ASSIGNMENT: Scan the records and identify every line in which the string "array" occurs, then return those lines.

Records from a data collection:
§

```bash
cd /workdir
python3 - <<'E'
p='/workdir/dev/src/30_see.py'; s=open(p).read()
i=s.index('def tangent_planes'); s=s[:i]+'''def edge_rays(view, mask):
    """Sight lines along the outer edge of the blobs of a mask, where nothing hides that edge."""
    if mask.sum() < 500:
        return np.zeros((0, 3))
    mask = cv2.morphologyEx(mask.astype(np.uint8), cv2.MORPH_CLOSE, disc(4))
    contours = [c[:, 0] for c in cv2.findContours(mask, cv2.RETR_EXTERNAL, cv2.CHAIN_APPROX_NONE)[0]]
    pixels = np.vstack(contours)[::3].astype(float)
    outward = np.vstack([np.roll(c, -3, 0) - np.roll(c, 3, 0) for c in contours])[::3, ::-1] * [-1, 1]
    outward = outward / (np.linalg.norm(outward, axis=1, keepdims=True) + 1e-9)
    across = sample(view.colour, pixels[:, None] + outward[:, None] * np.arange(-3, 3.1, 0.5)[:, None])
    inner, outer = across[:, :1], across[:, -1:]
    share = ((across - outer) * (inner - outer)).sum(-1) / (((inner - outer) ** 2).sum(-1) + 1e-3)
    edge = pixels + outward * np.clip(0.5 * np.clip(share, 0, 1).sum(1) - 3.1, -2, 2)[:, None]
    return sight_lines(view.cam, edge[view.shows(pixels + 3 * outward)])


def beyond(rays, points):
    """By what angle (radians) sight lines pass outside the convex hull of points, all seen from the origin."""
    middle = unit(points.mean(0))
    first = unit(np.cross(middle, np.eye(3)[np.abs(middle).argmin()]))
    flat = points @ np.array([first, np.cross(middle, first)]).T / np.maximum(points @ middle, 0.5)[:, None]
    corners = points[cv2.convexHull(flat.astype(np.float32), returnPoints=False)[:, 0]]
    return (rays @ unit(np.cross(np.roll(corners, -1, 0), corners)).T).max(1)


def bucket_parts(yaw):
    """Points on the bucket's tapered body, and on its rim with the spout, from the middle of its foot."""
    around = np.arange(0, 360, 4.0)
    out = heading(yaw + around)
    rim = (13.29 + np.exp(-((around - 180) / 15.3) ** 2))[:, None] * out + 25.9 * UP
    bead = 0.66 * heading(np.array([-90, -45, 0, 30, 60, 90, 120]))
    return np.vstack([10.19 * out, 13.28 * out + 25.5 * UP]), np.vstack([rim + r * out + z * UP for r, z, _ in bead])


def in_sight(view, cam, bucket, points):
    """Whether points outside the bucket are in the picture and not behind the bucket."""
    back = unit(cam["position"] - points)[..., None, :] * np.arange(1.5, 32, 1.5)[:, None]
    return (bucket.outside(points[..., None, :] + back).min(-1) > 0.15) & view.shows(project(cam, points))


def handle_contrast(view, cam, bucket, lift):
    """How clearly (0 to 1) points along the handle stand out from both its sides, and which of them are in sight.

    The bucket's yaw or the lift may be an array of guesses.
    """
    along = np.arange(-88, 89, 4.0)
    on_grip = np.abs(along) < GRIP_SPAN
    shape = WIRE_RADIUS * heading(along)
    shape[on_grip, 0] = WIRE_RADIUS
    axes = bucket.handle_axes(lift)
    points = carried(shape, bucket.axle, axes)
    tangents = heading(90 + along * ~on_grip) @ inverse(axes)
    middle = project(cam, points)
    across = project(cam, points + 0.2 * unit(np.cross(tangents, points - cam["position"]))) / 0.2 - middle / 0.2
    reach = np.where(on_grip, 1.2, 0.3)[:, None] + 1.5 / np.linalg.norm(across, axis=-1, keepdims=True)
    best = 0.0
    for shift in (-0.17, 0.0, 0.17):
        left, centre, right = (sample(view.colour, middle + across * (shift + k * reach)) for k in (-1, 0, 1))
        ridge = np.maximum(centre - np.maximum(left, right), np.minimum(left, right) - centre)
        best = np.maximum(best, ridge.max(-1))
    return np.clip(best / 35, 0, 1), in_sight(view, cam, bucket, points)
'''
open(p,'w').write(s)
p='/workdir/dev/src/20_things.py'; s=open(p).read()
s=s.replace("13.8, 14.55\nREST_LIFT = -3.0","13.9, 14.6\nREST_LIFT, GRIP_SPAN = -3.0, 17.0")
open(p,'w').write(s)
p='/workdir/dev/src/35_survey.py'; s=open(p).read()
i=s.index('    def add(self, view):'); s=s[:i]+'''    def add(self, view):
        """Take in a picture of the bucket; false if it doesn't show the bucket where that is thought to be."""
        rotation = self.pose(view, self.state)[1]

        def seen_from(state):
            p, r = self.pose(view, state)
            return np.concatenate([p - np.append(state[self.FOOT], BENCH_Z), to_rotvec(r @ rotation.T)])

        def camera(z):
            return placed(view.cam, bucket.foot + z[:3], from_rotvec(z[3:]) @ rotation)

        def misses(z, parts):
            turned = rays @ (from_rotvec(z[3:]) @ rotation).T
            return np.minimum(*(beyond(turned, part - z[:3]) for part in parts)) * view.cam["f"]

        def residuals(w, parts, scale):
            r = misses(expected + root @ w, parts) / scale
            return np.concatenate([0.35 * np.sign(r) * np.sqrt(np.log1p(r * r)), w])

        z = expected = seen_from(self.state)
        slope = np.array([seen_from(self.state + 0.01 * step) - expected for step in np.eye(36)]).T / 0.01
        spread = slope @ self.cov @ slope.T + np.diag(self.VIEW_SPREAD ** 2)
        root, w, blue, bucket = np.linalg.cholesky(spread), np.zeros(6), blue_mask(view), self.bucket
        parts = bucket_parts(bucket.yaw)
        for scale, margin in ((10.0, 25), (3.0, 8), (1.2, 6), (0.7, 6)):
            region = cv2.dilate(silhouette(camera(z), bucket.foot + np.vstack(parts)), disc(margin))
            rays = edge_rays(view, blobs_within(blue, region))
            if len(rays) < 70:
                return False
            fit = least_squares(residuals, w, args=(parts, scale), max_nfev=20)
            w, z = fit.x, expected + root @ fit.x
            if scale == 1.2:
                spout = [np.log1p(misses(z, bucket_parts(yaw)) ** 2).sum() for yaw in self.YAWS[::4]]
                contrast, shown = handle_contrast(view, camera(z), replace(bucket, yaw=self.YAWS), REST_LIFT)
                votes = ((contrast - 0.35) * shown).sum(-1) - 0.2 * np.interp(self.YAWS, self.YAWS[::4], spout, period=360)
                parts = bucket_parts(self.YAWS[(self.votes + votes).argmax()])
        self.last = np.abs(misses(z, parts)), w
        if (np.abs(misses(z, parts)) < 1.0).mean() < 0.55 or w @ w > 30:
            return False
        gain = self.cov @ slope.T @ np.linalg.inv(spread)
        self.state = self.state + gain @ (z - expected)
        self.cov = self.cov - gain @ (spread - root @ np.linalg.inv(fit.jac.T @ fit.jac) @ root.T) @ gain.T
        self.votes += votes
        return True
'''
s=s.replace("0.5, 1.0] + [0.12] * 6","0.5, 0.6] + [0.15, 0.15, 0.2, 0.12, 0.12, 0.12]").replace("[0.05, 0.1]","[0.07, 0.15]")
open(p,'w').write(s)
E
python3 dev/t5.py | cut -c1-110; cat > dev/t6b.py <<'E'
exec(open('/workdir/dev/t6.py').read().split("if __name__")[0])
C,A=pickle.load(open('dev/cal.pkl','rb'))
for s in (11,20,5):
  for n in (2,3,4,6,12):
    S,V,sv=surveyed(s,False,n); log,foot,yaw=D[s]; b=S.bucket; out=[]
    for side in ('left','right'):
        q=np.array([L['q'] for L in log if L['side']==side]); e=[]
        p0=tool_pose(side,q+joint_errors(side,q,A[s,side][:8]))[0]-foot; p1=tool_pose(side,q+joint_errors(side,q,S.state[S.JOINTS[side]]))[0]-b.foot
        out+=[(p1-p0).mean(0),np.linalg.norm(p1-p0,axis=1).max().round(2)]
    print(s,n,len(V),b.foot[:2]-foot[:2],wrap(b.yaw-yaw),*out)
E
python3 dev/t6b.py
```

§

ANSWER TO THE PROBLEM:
    flat = points @ np.array([first, np.cross(middle, first)]).T / np.maximum(points @ middle, 0.5)[:, None]
    bead = 0.66 * heading(np.array([-90, -45, 0, 30, 60, 90, 120]))
    The bucket's yaw or the lift may be an array of guesses.
        slope = np.array([seen_from(self.state + 0.01 * step) - expected for step in np.eye(36)]).T / 0.01
        q=np.array([L['q'] for L in log if L['side']==side]); e=[]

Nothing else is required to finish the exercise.